Het college vindt zijn oorsprong in een verzoek aan de American Baptist Home Mission Society van professor Almon C. Bacone, een zendingsleraar, om een school te beginnen in de Cherokee Baptist Mission in Tahlequah, Indian Territory. Bacone had eerder lesgegeven aan het Cherokee Male Seminary dat in Indian Territory was gevestigd.
Volgens de schrijver John Bartlett Meserve vond het Bacone College zijn oorsprong in een Baptist Mission school in Valley Town in North Carolina. Die school werd bekend door het werk van Evan Jones, een van de eerste missionarissen voor de Cherokee. Nadat de meeste Cherokee naar het Indian Territory waren overgebracht, verhuisde de Valley Town-school naar een terrein in de buurt van wat zich ontwikkelde tot de huidige stad Westville. In 1867 verhuisde de zoon van Evan Jones, John B. Jones, de school naar Talequah. De missieschool verhuisde in 1885 naar Muskogee en veranderde haar naam in Bacone.
Toen hij het Bacone College begon, schreef professor Bacone, de enige faculteit, drie studenten in. Aan het eind van het eerste semester waren het er 12. Aan het eind van het eerste jaar telde de studentenpopulatie 56 en de faculteit drie.

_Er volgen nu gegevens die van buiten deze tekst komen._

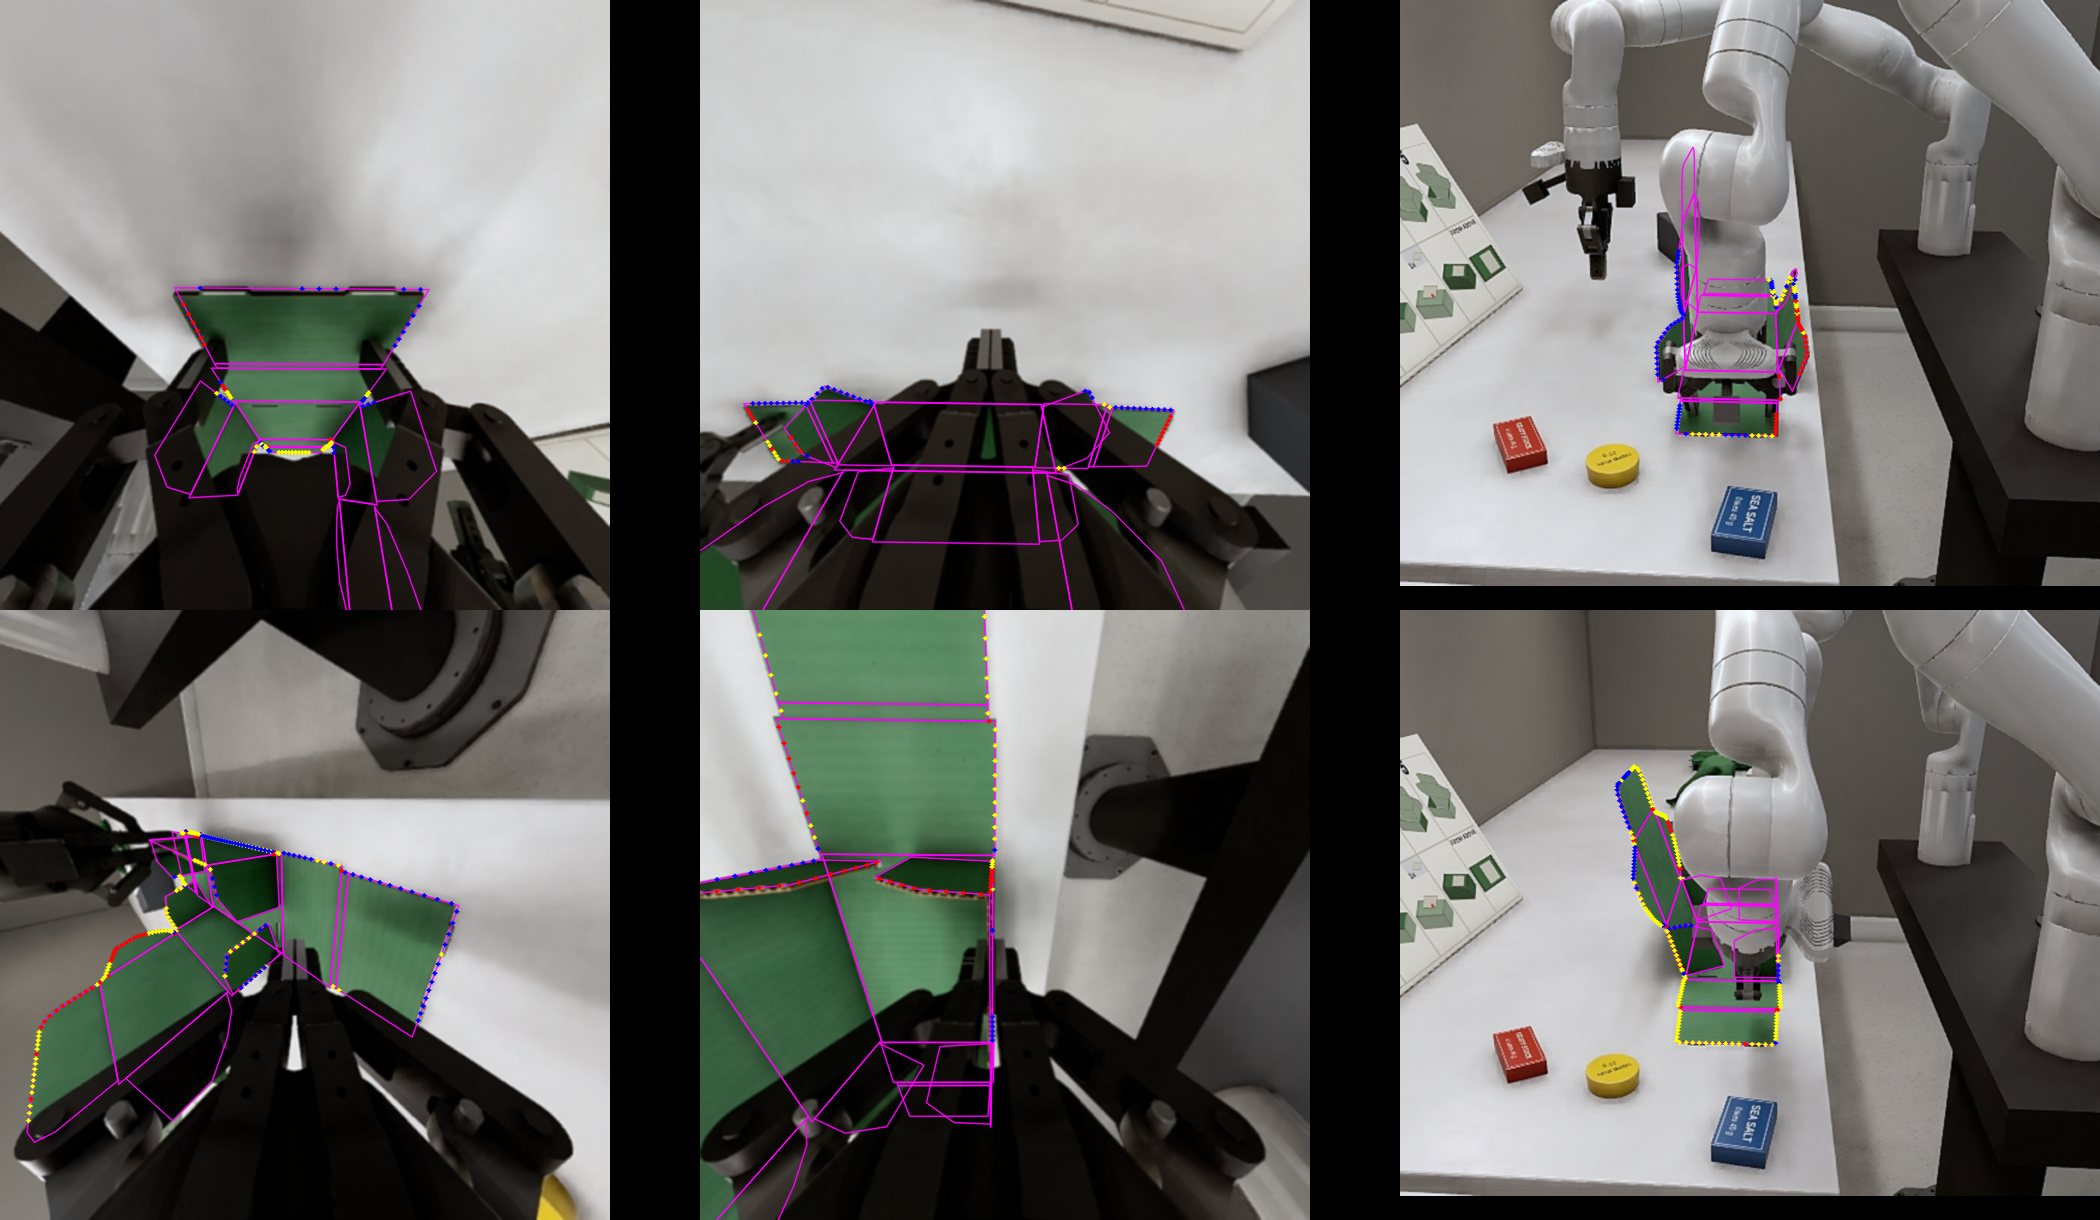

Toen hij de noodzaak van uitbreiding inzag, deed hij een beroep op de stamraad van de Muscogee Creek Nation voor een stuk land van 0,65 km2 in het nabijgelegen Muskogee, dat toen bekend stond als de “Indian Capital of the World”. Het land werd toegekend, en in 1885 werd de Indian University verplaatst naar de huidige locatie. In 1910 werd de naam veranderd in Bacone Indian University, naar de stichter en eerste president. De Board of Trustees veranderde de naam later in het huidige Bacone College, omdat het de nadruk legt op undergraduate onderwijs.
De campus bevat veel herinneringen aan de geschiedenis, traditie en doelen van Bacone. Een daarvan is een kleine begraafplaats, waar de presidenten van Bacone, Almon C. Bacone (1880-1896) en Benjamin D. Weeks (1918-1941), begraven liggen, evenals anderen die in de loop der jaren met de school te maken hebben gehad. Aan de westkant van de campus staat een stenen preekstoel die de plek markeert waar Bacone, Joseph Samuel Murrow en Daniel Rogers, twee doopsgezinde zendelingen die ook trustees waren van de Indian University, in gebed knielden om het van de Creek ontvangen land op te dragen aan het christelijke onderwijs aan Amerikaanse Indianen.
In het voorjaar van 2018 ondervond het college ernstige financiële stress, waarbij het de meeste werknemers ontsloeg na de aanvang en publiekelijk meldde dat het college $ 2 miljoen nodig had om het academisch jaar 2018-2019 te voltooien en in het najaar van 2019 open te gaan. De school heropende echter na het snijden in programma’s, het verminderen van de faculteit en het verkopen van onroerend goed. Het college ontwikkelde een plan om een consortium van stammen uit Oklahoma te vormen om terug te keren naar zijn wortels als stammencollege, waardoor zowel stammenregeringen eigenaar zouden worden van het onderwijs aan hun studenten, als stabiele financiering van de federale overheid zou worden verkregen ter vervulling van haar vertrouwensverantwoordelijkheden voor het onderwijs aan Amerikaans-Indiaanse studenten. De United Keetoowah Band of Cherokee Indians in Oklahoma keurde in april 2019 een charterovereenkomst goed, en in juli 2019 kondigde de Osage Nation aan dat het de school zou charteren als een tribal college. De school kreeg zijn derde charter in augustus 2019 van de Otoe-Missouria Tribe of Indians, zijn vierde in september 2019 van de Cheyenne and Arapaho Tribes, en zijn vijfde in februari 2020 van de Kiowa Tribe. (De Muscogee (Creek) Nation, die de school oorspronkelijk aan het eind van de 19e eeuw charterde, heeft dat deze keer niet gedaan omdat de stam onlangs zijn eigen aparte universiteit charterde, het College of the Muscogee Nation.)